Mirando hacia el futuro

Aunque la tecnología digital ha remodelado hasta cierto punto nuestras maneras de hacer y comunicar, Jean-Marie Liot y Nicolas Sordet coinciden, sin embargo, en que la increíble aceleración de las innovaciones tecnológicas que hemos presenciado en estos últimos 20 años va a ser objeto de una ralentización. Y sin olvidar que para toda una franja de la humanidad la fractura digital sigue siendo una realidad.

Para el gestor, "la profesión no diferirá tanto de la que ejercemos hoy en día. Sin embargo, la manera de invertir va a evolucionar con toda seguridad en los próximos años". De hecho, ya estamos presenciando el comienzo de un nuevo fenómeno: el uso de herramientas de ayuda para la toma de decisiones en materia de inversión. Si el uso de dichas herramientas se generaliza, los rendimientos bursátiles podrían verse considerablemente afectados. Cuando todas las decisiones sean tomadas de manera sistemática por programas informáticos, todos ellos igual de inteligentes, los mercados acabarán probablemente neutralizándose.

Ahora bien, lo que hace que los mercados resulten interesantes es su ineficiencia. El valor bursátil raras veces se corresponde con el valor real de una empresa. Más bien es el reflejo de las expectativas, los temores y los riesgos. "Cuesta imaginar una situación en la que lleguemos a confiar el dinero a una máquina sin intervención alguna del ser humano", prosigue. Comienza otro cambio, que además podría despuntar antes de lo previsto: el abandono del dinero en efectivo. Pasar de la era digital a la era totalmente digital para las compras es un proceso que no estará exento de consecuencias. Esta es, sin duda, la próxima revolución que vamos a presenciar".

El fotógrafo opina igual: "Por supuesto, la tecnología continuará mejorando, los sensores serán cada vez más eficientes, pero para obtener fotos inéditas y originales, nada como un ojo detrás del visor. Sin embargo, para mantenerse competitivo, tendremos que demostrar una capacidad de adaptación constante a las evoluciones, tanto desde el punto de vista del material como de los programas informáticos.

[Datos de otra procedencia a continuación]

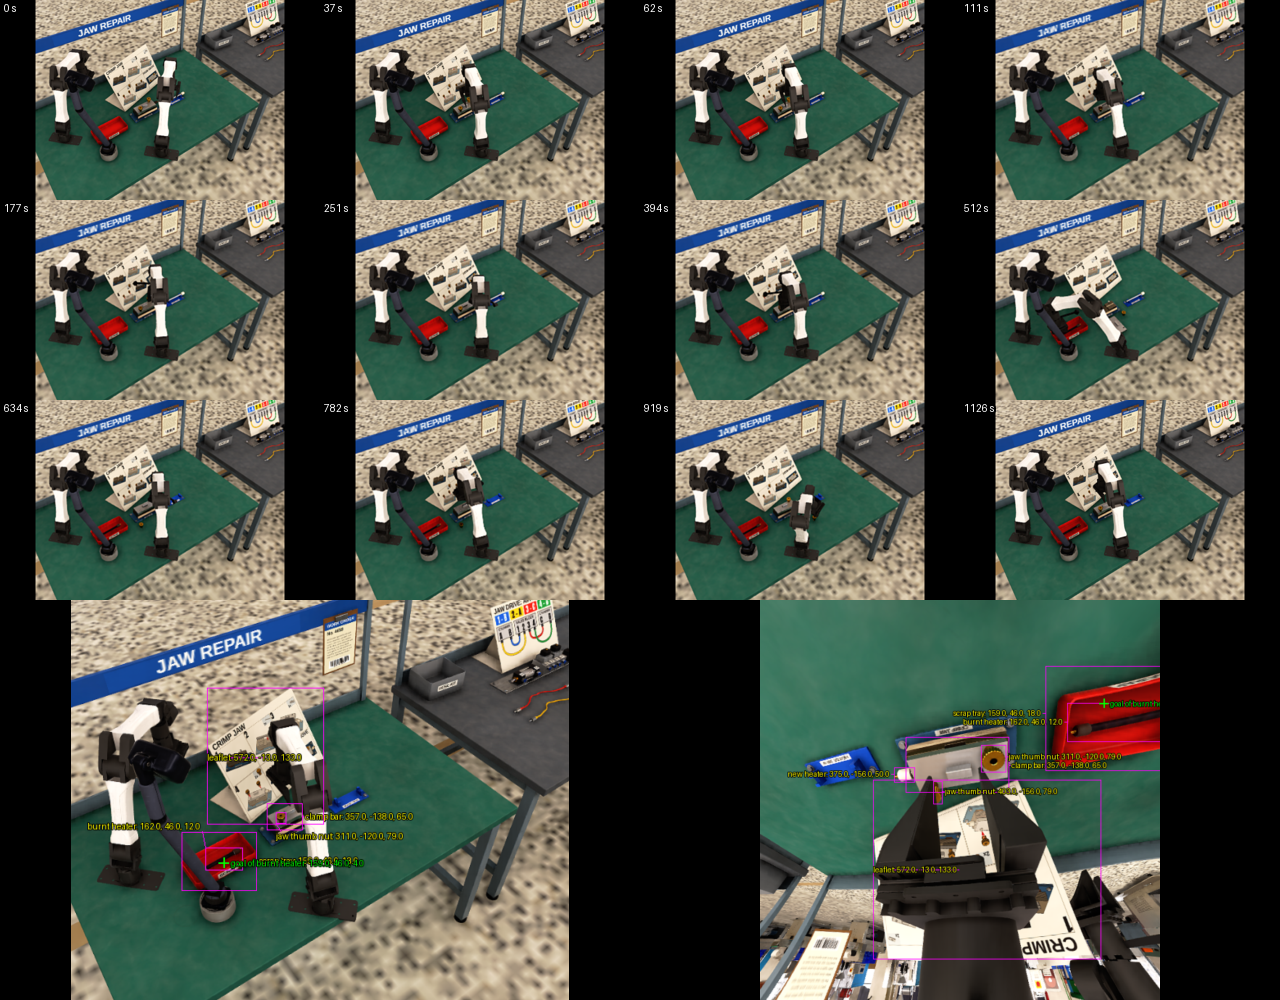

Pero mi visión no es pesimista. Siempre será necesario contar con profesionales y, sobretodo, con una persona detrás de la máquina".

A lo que Nicolas Sordet, concluye: "Sí, está claro. Siempre será necesario un hombre detrás de la máquina, aunque sea para desenchufarla, si es necesario”.

MIRABAUD YACHT RACING IMAGE 2016: LA IMAGEN GANADORA

Realizada el 15 de abril de 2016, la fotografía de Jean-Marie Liot inmortaliza durante el entrenamiento el barco IMOCA Safran de Morgan Lagravière, antes de su participación en el Vendée Globe. Avanzando a toda velocidad, este barco con foils de nueva generación corta las olas sin por ello aminorar su marcha. Si tenemos en cuenta que el skipper se encuentra al timón, en un cockpit totalmente sumergido por el oleaje; la imagen resulta aún más impactante.

Ganador de la 7.ª edición del Mirabaud Yacht Racing Image, Jean-Marie Liot ha destacado por encima de los 149 participantes, procedentes de 25 países.